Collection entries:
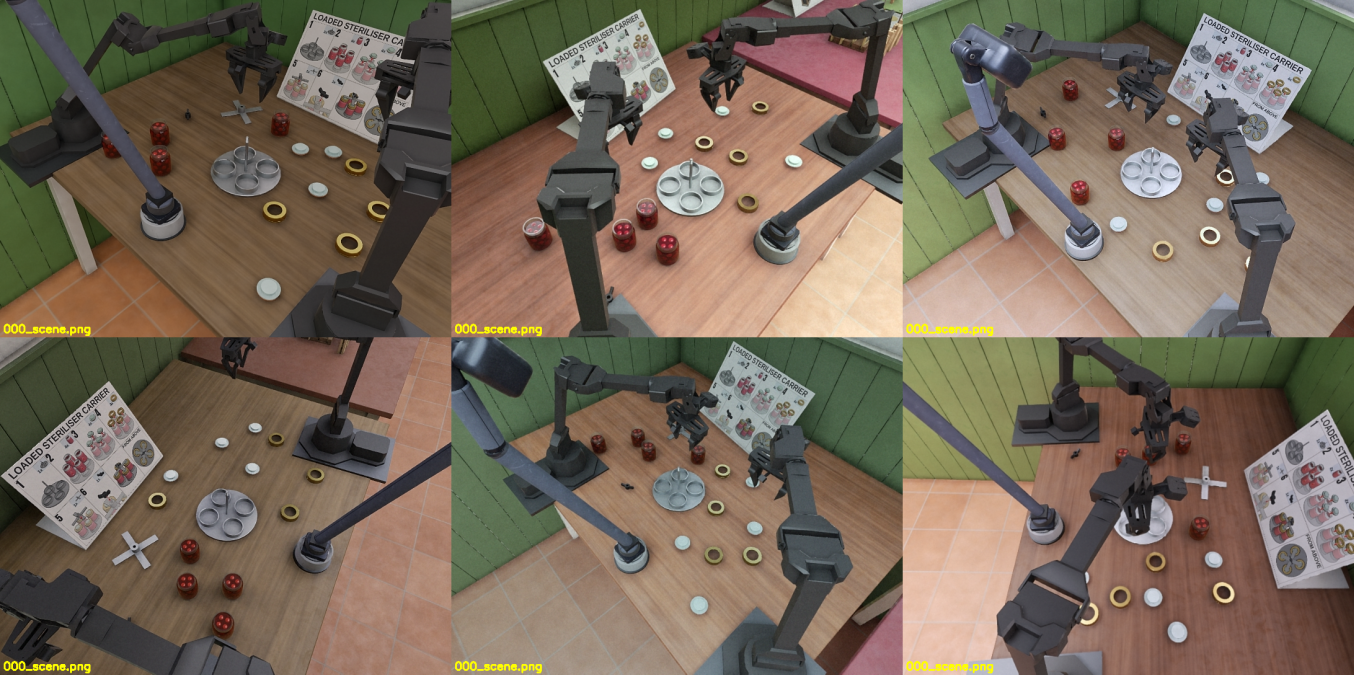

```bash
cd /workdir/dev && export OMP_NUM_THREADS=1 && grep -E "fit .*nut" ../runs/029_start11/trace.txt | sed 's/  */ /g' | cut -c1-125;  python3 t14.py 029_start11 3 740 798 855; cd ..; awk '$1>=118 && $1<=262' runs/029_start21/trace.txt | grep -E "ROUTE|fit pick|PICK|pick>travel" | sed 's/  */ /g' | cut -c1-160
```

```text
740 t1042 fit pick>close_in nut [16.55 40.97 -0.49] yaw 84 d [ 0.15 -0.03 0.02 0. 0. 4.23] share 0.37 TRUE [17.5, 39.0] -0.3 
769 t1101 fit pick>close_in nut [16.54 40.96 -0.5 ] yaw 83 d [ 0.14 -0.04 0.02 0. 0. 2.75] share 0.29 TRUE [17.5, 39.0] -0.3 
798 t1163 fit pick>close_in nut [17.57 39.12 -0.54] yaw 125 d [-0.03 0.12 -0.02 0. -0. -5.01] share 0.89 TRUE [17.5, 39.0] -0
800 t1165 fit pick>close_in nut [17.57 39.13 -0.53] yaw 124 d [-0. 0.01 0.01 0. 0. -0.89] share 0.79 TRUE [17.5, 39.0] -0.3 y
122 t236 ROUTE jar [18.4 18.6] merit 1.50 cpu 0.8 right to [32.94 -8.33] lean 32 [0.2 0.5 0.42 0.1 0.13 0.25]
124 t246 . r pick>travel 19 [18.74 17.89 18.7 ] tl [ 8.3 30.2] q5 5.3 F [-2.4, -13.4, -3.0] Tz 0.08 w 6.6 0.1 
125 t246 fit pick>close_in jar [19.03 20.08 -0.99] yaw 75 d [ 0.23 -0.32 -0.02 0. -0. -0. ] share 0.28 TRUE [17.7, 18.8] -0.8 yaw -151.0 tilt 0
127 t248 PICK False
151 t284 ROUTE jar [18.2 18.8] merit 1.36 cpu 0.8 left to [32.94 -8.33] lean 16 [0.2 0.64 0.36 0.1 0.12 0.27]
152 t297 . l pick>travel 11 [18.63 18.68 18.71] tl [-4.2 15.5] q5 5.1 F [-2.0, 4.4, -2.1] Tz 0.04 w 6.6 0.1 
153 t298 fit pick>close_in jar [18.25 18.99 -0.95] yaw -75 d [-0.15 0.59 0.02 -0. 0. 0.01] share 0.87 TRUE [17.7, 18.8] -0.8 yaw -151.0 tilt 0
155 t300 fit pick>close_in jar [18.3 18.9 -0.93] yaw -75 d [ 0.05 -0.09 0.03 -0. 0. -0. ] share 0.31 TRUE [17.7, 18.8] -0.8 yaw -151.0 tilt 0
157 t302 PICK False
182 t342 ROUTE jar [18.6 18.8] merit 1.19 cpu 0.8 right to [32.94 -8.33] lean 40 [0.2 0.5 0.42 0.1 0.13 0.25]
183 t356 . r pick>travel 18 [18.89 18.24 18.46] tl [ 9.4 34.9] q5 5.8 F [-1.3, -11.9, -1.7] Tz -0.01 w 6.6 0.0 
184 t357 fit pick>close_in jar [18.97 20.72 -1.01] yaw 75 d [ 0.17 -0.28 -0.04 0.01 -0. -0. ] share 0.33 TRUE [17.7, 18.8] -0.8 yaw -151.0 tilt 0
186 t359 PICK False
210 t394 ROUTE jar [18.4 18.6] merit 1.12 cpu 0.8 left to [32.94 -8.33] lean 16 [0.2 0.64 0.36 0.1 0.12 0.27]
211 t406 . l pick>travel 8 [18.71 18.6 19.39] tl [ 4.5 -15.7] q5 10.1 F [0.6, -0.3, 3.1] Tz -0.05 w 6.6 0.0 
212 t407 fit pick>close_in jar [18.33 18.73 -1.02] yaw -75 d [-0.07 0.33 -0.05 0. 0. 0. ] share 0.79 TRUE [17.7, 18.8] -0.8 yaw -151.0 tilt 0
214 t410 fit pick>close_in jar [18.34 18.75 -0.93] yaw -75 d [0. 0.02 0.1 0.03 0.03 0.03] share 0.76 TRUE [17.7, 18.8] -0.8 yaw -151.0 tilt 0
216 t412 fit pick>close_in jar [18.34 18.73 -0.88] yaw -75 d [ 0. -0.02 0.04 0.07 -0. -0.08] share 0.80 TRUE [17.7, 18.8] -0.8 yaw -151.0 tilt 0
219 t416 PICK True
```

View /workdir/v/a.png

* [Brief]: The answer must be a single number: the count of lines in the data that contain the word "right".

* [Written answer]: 2